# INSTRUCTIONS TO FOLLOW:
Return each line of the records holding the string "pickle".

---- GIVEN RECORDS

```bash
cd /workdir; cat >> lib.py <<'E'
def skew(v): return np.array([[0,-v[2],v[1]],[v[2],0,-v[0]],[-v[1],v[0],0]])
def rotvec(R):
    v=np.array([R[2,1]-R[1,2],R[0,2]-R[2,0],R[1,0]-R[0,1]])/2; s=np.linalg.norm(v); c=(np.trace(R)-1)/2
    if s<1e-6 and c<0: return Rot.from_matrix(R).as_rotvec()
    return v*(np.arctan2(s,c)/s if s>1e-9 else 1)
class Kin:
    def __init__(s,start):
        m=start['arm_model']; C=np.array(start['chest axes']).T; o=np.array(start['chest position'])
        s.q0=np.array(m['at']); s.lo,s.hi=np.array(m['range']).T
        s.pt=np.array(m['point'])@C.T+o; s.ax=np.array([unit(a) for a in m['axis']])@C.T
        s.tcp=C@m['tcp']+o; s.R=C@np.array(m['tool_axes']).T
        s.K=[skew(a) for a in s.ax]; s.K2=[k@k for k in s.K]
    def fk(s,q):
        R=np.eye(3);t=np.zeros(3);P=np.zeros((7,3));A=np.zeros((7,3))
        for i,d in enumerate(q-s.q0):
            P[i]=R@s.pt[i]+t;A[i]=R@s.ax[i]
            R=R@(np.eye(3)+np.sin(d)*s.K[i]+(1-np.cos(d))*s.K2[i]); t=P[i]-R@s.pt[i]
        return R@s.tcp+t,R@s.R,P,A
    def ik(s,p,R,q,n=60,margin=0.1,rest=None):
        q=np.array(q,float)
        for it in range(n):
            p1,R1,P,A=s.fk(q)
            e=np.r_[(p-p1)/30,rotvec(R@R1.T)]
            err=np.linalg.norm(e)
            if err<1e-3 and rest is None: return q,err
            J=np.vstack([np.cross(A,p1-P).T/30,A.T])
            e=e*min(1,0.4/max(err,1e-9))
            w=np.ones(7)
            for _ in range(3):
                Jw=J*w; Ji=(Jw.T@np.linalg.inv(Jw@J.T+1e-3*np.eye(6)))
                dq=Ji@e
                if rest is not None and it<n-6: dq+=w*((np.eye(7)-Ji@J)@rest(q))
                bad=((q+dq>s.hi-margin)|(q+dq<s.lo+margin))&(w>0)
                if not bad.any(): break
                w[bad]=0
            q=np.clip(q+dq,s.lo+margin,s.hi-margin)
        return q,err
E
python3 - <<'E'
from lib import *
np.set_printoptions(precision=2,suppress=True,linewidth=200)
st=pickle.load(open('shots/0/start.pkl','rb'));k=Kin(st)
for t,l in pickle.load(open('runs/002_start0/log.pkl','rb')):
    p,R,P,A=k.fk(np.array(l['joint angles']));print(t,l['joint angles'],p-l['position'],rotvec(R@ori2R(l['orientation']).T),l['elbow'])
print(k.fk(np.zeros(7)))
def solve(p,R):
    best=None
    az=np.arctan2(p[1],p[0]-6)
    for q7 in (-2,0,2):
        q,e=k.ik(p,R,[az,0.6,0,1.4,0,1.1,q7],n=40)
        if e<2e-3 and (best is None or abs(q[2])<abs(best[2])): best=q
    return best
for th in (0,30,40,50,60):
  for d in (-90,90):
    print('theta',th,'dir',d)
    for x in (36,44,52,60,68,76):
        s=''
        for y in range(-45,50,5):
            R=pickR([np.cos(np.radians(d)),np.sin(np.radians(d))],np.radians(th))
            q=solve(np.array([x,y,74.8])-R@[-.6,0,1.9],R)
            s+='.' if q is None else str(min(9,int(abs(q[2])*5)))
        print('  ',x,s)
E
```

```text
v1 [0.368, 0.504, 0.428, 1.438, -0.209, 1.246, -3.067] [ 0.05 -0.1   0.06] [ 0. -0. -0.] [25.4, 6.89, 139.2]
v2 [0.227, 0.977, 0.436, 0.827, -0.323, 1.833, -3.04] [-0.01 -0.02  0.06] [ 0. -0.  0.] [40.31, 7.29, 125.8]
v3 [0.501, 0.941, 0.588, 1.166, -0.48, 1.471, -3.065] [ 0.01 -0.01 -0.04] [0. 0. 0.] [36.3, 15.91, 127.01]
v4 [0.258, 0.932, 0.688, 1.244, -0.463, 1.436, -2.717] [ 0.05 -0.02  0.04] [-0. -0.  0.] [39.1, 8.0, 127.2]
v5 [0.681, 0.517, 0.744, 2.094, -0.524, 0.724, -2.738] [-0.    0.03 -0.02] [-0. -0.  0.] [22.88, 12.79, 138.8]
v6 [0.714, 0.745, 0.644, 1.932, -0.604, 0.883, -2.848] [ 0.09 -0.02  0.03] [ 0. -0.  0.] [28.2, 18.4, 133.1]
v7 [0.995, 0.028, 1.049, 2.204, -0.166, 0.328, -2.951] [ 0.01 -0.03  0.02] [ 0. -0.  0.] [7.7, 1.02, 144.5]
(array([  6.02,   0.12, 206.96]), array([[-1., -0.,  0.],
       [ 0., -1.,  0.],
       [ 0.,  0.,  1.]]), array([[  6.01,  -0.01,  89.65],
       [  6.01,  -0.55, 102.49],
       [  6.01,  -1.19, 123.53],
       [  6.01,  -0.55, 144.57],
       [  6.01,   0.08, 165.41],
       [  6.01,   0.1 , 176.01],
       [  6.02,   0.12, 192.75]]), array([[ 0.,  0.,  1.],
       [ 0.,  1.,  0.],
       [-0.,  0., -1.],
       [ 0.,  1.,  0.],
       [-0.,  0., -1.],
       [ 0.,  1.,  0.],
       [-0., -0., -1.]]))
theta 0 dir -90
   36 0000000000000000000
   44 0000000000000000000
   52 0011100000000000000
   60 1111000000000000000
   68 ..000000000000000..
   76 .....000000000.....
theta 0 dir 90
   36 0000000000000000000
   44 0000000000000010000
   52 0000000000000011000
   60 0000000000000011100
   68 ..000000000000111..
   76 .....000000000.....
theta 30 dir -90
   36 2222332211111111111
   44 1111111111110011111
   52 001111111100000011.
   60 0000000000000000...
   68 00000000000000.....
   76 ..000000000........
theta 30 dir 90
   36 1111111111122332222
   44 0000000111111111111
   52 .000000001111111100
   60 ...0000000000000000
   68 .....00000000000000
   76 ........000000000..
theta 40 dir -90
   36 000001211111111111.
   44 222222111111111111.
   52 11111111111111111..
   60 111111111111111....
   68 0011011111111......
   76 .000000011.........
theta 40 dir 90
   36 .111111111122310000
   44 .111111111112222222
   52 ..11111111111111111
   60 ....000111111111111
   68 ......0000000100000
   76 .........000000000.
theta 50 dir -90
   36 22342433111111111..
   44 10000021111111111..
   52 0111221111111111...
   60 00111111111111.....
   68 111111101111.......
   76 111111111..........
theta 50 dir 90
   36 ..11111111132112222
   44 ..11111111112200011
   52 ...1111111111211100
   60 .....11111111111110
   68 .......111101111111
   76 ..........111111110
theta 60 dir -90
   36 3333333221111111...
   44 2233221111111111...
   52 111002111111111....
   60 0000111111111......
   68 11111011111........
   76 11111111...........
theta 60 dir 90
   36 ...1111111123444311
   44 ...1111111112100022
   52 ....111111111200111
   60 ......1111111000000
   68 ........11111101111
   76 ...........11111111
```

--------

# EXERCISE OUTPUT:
st=pickle.load(open('shots/0/start.pkl','rb'));k=Kin(st)
for t,l in pickle.load(open('runs/002_start0/log.pkl','rb')):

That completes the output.